Listed Building – Grade I
- Official name: Church of St Martin by Looe
- Designated: 19 March 1951
- Reference no.: 1282854

= St Martin's Church, St Martin-by-Looe =

St Martin's Church is a parish church in the hamlet of St Martin, Looe, Cornwall, in the Church of England Diocese of Truro.

==History and description==
The church dates from the 13th, 14th and 15th centuries. It was restored in 1882 and also in 1907 at a cost of £400 when the eastern portion of the church floor was lowered, the walls underpinned and the pillars were straightened. A heating system was installed and the lancet window was opened up. It was re-opened for worship by the Venerable Archdeacon Henry Du Boulay. Until 1845 it was the parish church of East Looe; an early vicar was Sir William de Bodrygan (1280), one of the family of lords who granted that town its early privileges. The south aisle was once reserved to the townspeople, close to the pews where sat the mayor and corporation. the parclose screen (1612) was due to the Langdons of Keverell whose squire used the squint to watch the preacher.

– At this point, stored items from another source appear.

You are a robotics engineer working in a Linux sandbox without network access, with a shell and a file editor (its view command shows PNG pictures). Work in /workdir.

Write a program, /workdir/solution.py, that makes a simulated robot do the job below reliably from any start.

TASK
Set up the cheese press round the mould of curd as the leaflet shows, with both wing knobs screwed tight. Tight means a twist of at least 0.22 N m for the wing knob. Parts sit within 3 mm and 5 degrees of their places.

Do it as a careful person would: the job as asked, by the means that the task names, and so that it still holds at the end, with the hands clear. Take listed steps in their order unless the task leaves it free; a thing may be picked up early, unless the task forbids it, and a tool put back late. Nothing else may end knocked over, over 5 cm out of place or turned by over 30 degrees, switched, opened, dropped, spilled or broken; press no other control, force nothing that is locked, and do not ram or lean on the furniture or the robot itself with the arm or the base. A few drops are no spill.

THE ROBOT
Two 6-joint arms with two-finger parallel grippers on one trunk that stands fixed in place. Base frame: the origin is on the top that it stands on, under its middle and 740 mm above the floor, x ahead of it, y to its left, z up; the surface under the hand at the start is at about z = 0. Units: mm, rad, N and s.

There is a Norman doorway and a Norman font and wagon roofs of the 15th century. There is a fine collection of modern carved woodwork, including the choir stalls, the benches in the nave and a memorial to an officer who served in India. Other features of interest are the tomb of Philip Maiowe in the chancel, a monument to Walter Langdon (died 1676) and his wife in one of the aisles and a memorial tablet to Jonathan Toup, a notable Greek scholar, who was rector of this parish and also vicar of St Merryn. Toup was buried under the communion table of the church. A small marble tablet was erected to his memory on the south wall of the church by his niece Phillis Blake. The tablet states that the excellence of Toup's scholarship was "known to the learned throughout Europe." The inscription on a round brass plate beneath the tablet records that the cost was defrayed by the delegates of the Oxford University Press.

==Organ==
A new organ costing £260 by Henry Speechley was opened on 2 May 1878 by J. Nicholson of St Bartholomew's Church, London. A specification of the organ can be found on the National Pipe Organ Register.

==Bells==
The tower currently has six bells cast in 1882 by John Taylor & Co.

==Parish status==
Until 1845 the ecclesiastical parish included East Looe where there was a chapel of St Mary. The church is dedicated to St Keyne and St Martin and in historical records is sometimes called Keyne the Greater. The advowson belonged to the lords of Pendrim.